Oteil Burbridge & Friends Electrify with Inspiring Vibes and Uplifting Music
Words by Chad Berndtson
Photos by Marc Millman and Dino Perrucci
In lesser hands, the notional “& Friends” band is a pleasant jam session: get a few compadres together, work up a setlist of things people would likely know, get into a flow, rock it hard and groove it kind, call it a night. And, sure, you get all that with Oteil & Friends, but because of who Oteil is—and who the friends are and how he involves them—the concept is that much more special and thrillingly realized.
It’s a malleable band, always of aces, diving into the catholic musical tastes that shoot through Oteil’s staggeringly rich and varied background, but with a little of everything that makes Oteil Oteil. He’s a legend of the bass guitar whose aura gives feel and weight to bands that bear his name, and no matter what this band in whatever combination he chooses to play, it’s Oteil’s group, through and through. Not unlike the legendary Jerry Garcia Band, the emphasis here is primarily cover songs getting judiciously arranged and patiently worked-through, but it’s much more than that. You know the song, you’re conscious that they’ll be delivered unlike you’re going to hear them in other instances, and all of the working elements are firmly in Oteil’s orbit, to which you’re pulled in, adjusting your own pace accordingly instead of burdening his group with whatever your expectations happen to be about what’s to be played and what it might sound like.
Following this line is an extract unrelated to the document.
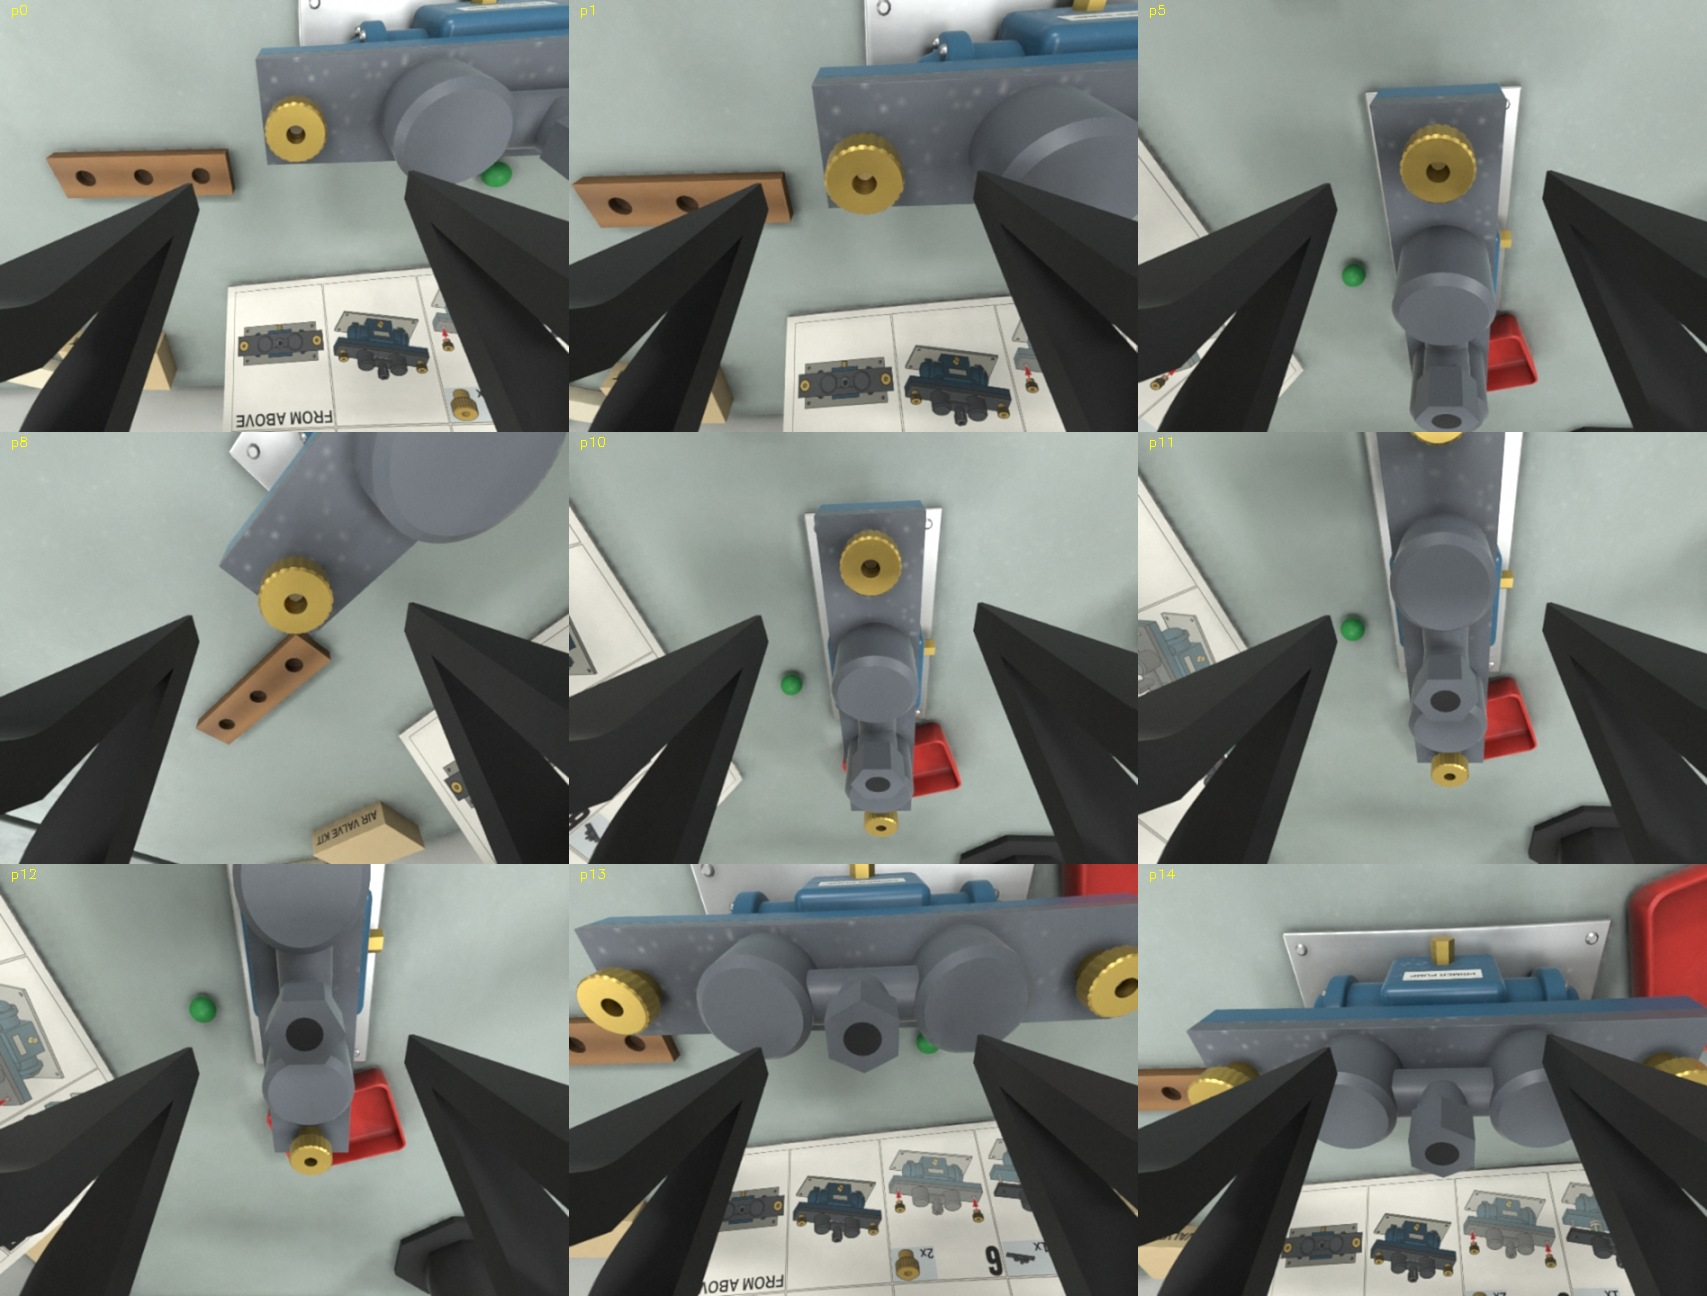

That’s a freeing experience, and, watching Oteil’s typically beatific expression when he’s in full-on music maker mode with groups of musicians he deeply respects and connects with at several levels, you’re convinced no one is more free than this band’s grinning, blissed-out namesake.
For a two-night Cap run, Oteil’s band—guitarists Eric Krasno and Tom Guarna, drummer Pete Lavezzoli, multi-instrumentalist Jason Crosby, horn players and singers Jennifer Hartswick, Natalie Cressman, and, making a glorious return to the Cap stage following cancer treatments, James Casey—served generously.
Saturday’s show, nearly three and a half hours over two sets, leaned heavily into Grateful Dead material but to absorb the meaty setlist only on paper is to miss almost the entirety of what made it special. Oteil and team grabbed hold of Dead standards like “Scarlet Begonias,” “Estimated Prophet,” the full “Weather Report” suite (!), the full “Terrapin Station” suite (!!) and others and took them on in ways that fit the loose, jammy, warm vibe of the evening, with unpredictable detours within each. “Scarlet” had some horn accents; the beginning of “Weather Report” had a spooky, almost Romanza-like intro solo from Guarna. “Estimated Prophet,” sung with gusto by Lavezzoli, yielded to some head-cutting between the guitarists that felt New Orleans funky; the rare “Believe It Or Not” dripped with tender, tender soul as sung by Oteil.
That was just some of the fun. The Allman Brothers’ “Hot ‘Lanta” roared out of the gate to open set two, complete with “Afro Blue”-quoting horns. Dylan material turned up twice, first with a chugging “Gotta Serve Somebody” sung by Hartswick, and later with a more pensive “Tough Mama.” It wasn’t all choogle, either; “Let It Grow” sprawled out into a gorgeously atmospheric jam, and Krasno’s “Unconditional Love” went smoldering R&B, complete with a go-for-it Casey solo that had the entire crowd bouncing off the walls. And the showpiece segment might well have been the entire second half of the second set, beginning with a tender reading of the late Neal Casal’s “Superhighway” that melted into a tripped-out “New Potato Caboose,” then somewhere during the emergence from the ether pulled into “Terrapin” . Then, when “Terrapin” had been thoroughly worked over (and well sung, throughout all its parts, by Oteil), the band funked and bopped its way into a surprise “Shakedown Street,” which included a beautifully fun segment of improv vocal harmonies from Hartswick, Cressman, and Casey underneath a typically roiling Crosby solo that had the whole band smiling. This “Shakedown” was marvelous stuff; at one point, the entire band save for Lavezzoli’s relentless drums hung back, watching in giddy admiration while Oteil built a solo out of jittery scatting. That wasn’t even the end of it; the entire band then extended the already-massive “Shakedown” by an additional five minutes of modular funk and grooving out, accentuating everyone’s contribution.
It would have been enough to end there, and then they returned for a beautiful “Attics of My Life”—tender harmonies between Oteil and Crosby—followed by an inevitable, en-fuego “Lovelight.” This band had something extra, and not just the expected highs of an all-star team of collaborators who know their stuff. At the beginning of the two nights, they were a jam session. By the end of the two nights, they were a jelling ensemble, and a collective 7 hours of music only the beginning of what they could do together.